[Python-Dev] distutils & stderr
M.-A. Lemburg
mal@lemburg.com
Fri, 01 Feb 2002 12:58:33 +0100
Michael Hudson wrote:
>
> Greg Ward <gward@python.net> writes:
>
> > On 31 January 2002, Jeremy Hylton said:
> > > I started a thread on similar issues on the distutils-sig mailing list
> > > a week or two ago. There's agreement that output is a problem.
> >
> > The amount of output, or the binary nature of control (total silence
> > vs. total verbosity)?

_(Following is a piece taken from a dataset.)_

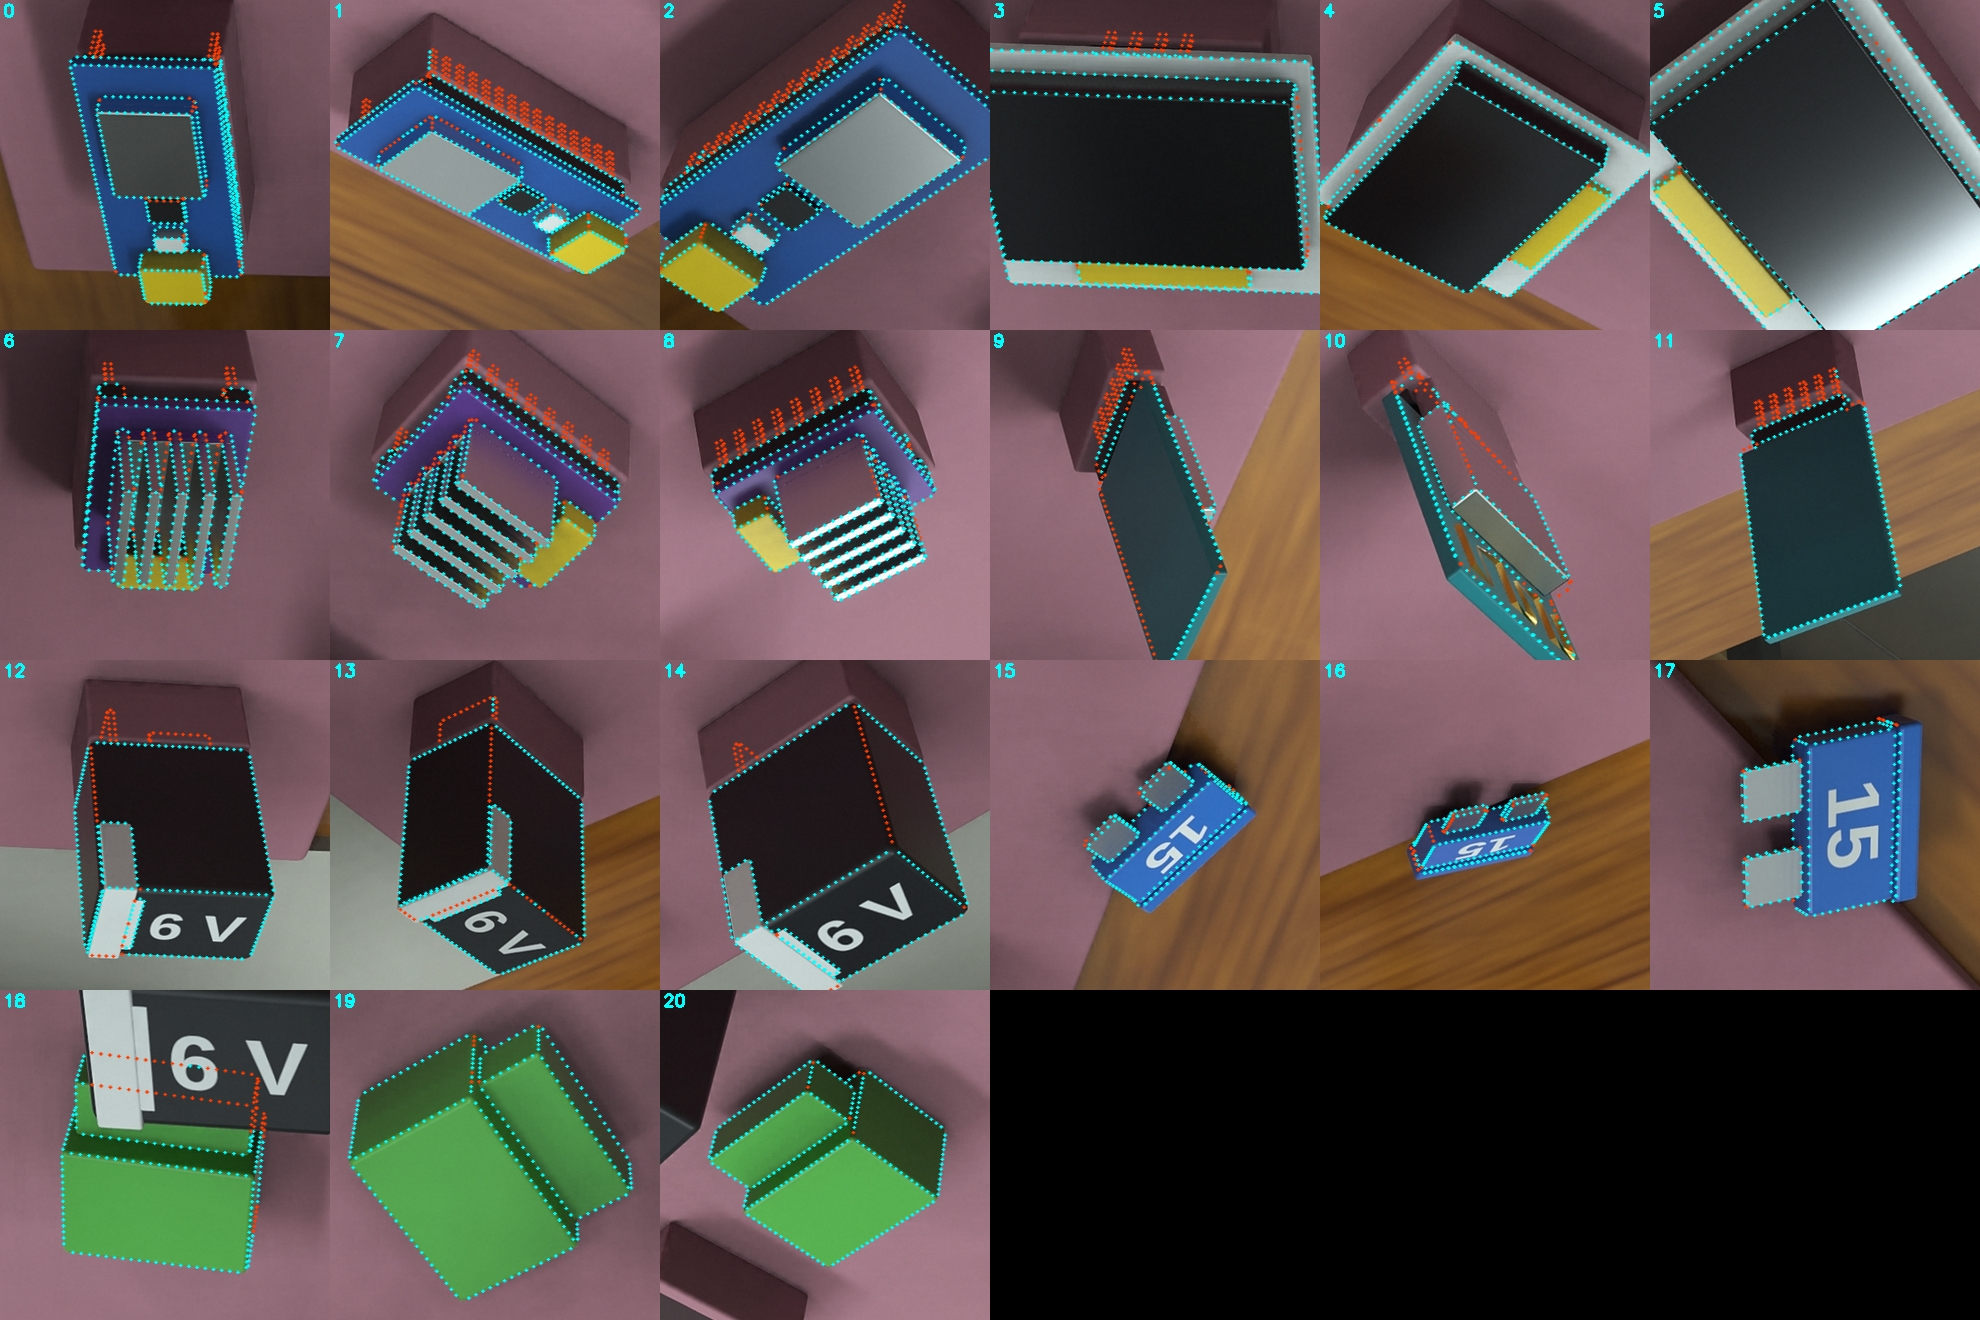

I knew that was a minor problem when I wrote that
> > code initially, but had bigger fish to fry.
>
> I'm thinking that verbose should range from about -2 (no output at
> all, even from commands if we can supress it) to about 2 (stupid
> amounts of output) with the default being 0, where we take our guide
> from what make outputs by default.
>
> -v and -q would then be additive on the command line, so
>
> python setup.py -q -v -v -q -q
>
> would be an odd way of specifying "verbose==-1".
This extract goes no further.